Section 3730 (b)(5) of the FCA provides, “When a person brings an  action  under  this subsection, no person other than the government may intervene or bring a related action based on the facts underlying the pending action.” This provision is commonly referred to as the “first-to-file” bar. The 4th Circuit, along with the 7th and 10th circuits, hold that Section 3730 (b)(5) functions as a bar only when the prior claim is still pending.17

Under the 4th Circuit’s interpretation, Carter was free to proceed with his second (and third) complaints once the pending prior cases were dismissed, though his claims are still subject to the requirements of the FCA’s public-disclosure bar and the doctrine of claim preclusion.18

However, other circuits have held that a prior action functions as a complete bar regard- less of whether it was decided on its merits.

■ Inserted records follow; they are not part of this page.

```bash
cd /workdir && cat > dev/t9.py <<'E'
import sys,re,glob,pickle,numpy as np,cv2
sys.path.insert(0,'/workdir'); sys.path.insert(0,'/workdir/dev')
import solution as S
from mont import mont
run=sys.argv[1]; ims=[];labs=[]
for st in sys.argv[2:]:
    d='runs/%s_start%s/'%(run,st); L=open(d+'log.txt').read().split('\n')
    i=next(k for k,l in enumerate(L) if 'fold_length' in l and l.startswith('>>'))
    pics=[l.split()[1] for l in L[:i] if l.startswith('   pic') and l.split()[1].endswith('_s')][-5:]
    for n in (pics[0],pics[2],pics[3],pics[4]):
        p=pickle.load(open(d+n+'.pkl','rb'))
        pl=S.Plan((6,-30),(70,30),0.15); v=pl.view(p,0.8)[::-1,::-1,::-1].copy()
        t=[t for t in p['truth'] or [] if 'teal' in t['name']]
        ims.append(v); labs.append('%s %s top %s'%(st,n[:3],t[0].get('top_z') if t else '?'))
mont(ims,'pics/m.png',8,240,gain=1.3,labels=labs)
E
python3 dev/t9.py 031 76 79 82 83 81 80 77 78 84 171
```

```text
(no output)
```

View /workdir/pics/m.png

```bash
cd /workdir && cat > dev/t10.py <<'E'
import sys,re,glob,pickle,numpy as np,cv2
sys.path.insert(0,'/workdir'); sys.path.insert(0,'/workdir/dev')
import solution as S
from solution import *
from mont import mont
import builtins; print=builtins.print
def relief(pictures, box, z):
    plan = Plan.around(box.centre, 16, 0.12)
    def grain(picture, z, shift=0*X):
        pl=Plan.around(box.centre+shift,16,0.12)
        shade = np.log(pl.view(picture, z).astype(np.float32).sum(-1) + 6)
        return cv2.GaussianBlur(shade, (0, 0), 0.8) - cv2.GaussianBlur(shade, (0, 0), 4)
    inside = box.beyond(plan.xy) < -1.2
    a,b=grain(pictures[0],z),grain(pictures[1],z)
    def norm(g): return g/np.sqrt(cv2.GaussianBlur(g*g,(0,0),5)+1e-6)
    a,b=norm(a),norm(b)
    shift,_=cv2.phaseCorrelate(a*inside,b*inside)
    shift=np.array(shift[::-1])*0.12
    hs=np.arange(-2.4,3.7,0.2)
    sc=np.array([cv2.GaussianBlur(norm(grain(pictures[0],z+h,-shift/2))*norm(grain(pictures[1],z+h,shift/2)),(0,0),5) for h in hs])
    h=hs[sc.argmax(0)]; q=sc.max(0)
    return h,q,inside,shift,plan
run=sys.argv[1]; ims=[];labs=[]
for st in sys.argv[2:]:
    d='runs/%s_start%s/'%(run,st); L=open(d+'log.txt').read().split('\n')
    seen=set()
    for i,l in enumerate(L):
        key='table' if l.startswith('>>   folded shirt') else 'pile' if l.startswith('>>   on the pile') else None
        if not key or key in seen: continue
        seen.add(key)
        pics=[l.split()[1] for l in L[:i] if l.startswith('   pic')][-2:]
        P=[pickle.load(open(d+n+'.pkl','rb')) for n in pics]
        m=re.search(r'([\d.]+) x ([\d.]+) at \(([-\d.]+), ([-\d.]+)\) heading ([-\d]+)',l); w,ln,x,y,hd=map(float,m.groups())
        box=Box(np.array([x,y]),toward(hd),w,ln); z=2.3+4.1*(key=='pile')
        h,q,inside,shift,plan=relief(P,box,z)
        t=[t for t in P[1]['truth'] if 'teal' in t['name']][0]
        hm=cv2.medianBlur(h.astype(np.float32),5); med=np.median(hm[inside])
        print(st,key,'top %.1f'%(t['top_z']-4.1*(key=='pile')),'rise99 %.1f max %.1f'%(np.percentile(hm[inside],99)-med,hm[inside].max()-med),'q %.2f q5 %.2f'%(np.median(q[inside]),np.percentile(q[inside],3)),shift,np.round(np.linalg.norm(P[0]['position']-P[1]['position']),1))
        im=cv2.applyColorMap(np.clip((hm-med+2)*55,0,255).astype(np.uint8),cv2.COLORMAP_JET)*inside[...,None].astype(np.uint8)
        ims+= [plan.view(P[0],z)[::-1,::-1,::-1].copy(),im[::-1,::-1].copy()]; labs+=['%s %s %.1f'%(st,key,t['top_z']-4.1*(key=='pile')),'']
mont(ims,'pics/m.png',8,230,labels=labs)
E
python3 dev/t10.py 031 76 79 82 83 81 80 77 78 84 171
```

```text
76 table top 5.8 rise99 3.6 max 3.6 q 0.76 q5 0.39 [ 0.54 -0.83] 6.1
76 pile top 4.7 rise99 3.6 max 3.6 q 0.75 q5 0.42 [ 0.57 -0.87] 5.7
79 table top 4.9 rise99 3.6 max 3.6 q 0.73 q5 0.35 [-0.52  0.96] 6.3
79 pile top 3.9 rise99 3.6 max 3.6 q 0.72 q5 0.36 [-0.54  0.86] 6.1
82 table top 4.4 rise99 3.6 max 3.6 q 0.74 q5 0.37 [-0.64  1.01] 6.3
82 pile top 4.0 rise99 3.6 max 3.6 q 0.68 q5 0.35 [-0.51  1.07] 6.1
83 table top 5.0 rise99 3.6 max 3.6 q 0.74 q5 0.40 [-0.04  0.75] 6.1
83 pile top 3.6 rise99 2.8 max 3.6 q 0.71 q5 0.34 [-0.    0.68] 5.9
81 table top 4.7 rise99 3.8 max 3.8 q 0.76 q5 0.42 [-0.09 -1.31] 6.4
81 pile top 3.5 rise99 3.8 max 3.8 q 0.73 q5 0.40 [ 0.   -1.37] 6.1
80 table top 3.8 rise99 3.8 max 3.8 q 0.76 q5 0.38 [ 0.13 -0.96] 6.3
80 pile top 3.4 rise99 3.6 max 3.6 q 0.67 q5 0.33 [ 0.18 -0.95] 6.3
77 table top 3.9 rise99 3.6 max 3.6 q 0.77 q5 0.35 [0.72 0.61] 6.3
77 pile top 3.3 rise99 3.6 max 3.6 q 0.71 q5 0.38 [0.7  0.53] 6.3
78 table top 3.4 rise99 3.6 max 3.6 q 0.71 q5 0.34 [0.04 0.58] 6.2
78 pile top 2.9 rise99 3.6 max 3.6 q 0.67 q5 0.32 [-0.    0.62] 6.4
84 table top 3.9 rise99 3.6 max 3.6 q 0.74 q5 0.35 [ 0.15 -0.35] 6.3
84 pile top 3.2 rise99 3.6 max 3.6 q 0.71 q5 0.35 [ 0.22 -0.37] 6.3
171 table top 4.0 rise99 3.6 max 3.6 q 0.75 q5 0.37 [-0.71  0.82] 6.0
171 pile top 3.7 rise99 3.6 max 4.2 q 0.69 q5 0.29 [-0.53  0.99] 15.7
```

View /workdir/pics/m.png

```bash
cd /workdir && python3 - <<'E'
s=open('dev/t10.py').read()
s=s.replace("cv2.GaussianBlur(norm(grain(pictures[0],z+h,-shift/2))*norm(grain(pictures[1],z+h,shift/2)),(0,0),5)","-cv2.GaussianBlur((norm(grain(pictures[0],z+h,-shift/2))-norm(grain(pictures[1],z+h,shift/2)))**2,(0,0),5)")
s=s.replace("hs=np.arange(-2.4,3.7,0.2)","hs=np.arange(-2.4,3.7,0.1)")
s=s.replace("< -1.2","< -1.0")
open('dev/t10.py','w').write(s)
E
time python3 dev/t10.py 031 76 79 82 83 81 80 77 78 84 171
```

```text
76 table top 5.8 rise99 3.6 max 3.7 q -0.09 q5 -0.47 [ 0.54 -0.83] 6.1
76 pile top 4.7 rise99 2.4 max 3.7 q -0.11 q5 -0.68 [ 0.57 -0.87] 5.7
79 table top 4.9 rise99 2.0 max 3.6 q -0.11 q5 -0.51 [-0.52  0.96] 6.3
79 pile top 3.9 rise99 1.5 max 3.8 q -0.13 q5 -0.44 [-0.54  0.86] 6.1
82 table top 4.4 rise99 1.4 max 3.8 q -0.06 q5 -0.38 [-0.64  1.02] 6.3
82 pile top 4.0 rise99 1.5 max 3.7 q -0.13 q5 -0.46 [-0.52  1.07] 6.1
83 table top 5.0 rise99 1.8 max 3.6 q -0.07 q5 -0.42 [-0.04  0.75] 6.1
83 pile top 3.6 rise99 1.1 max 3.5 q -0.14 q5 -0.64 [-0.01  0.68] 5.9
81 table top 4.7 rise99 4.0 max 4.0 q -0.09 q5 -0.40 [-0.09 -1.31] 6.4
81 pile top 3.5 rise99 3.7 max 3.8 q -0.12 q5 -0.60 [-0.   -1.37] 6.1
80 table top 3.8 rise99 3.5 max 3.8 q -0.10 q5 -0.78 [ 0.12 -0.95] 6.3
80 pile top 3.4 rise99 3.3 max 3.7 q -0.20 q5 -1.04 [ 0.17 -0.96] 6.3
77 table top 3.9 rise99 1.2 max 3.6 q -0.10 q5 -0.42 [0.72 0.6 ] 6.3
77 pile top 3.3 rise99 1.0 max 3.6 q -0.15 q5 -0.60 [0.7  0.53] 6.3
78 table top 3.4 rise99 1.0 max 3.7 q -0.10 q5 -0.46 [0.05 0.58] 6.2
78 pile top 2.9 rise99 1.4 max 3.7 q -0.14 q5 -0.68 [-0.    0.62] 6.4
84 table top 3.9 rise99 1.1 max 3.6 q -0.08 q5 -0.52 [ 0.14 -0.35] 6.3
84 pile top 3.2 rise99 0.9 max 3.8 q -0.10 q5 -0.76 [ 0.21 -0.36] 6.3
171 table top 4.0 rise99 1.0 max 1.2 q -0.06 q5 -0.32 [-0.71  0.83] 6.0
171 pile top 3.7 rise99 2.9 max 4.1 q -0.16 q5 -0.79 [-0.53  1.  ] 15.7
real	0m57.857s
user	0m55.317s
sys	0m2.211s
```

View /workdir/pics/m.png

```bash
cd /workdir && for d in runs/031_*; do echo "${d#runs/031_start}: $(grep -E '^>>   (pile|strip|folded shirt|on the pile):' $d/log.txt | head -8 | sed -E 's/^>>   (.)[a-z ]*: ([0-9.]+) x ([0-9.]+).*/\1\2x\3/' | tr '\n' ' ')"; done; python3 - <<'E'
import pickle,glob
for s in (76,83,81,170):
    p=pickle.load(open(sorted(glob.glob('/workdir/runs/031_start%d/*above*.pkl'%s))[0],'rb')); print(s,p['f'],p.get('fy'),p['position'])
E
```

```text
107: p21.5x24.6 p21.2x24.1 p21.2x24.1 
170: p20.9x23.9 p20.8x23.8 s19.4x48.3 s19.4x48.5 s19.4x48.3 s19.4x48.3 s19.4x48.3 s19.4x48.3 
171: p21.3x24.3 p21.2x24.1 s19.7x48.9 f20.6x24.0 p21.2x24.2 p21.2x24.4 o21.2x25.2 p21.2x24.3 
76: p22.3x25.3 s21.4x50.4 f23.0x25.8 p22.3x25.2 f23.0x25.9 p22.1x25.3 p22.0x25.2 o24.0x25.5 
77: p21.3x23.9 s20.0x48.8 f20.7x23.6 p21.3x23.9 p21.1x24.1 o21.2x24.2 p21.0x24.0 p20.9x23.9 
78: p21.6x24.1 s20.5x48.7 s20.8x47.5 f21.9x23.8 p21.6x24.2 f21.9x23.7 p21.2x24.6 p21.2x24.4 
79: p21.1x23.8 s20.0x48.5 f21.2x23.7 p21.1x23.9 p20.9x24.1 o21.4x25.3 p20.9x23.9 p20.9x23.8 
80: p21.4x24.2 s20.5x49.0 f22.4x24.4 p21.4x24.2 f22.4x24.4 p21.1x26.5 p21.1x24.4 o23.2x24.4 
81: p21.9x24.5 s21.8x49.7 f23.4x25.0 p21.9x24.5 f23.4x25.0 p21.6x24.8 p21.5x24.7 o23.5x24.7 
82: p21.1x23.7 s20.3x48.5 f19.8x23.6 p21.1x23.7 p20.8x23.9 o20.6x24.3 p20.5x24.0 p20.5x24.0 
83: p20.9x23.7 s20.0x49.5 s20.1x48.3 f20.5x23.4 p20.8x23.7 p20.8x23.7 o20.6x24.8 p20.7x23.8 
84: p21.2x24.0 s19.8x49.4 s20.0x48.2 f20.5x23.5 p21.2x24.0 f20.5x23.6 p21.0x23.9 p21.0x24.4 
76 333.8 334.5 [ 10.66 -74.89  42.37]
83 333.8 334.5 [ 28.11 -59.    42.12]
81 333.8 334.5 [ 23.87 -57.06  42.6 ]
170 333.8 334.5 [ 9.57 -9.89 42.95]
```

In United States ex rel. Branch Consultants v. Allstate Insurance Co., the 5th Circuit held that “a relator cannot avoid Section 3730(b)(5)’s first-to-file rule by simply adding factual details or geographic locations to the essential or material elements of a fraud claim against the same defendant described in a prior complaint.”19 The 5th Circuit reasoned that:

Any construction of Section 3730(b)(5) that focused on the details of the later- filed action would allow an infinite number of copycat qui tam actions to proceed so long as the relator in each case alleged one additional  instance  of the previously exposed fraud. This result cannot be reconciled with Section 3730(b)(5)’s goal of preventing parasitic qui tam lawsuits.20

The 1st Circuit and 9th Circuit ruled similarly.21

KBR argues that the 4th Circuit’s interpretation allows “serial refiling” that “defeats the first-to-file bar.”

Practical Implications

Although KBR and its supporters  argue that the 4th Circuit’s decision has the potential to effectively eliminate the FCA’s six-year limitations period and allow a    line of never-ending overlapping qui tam claims, the practical implications for contractors are far less dire.

The WSLA does serve to extend the FCA’s temporal reach, but the FCA’s first-to-file rule, along with the public-disclosure bar and the doctrine of claim preclusion, still operates to encourage relators to come forward as soon as possible. The first-to-file rule, as interpreted by the 4th, 7th and 10th circuits, still prohibits duplicative litigation when a prior claim has been decided on its merits.

In Carter, the prior California case was dismissed only because the relators were unable to secure counsel. KBR never actually faced the duplicative litigation or double jeopardy of which it complains.

The interpretations by the 4th, 7th  and 10th circuits still allows only one full, merit- based bite at the apple. Relators bringing subsequent claims must prove that they are an original source of the information and that their actions are not barred by the doctrine of claim preclusion. Accordingly, qui tam relators and their counsel are still encouraged to race to the courthouse and file their claims as early as possible, protecting contractors from belated repetitive attacks and parasitic claims.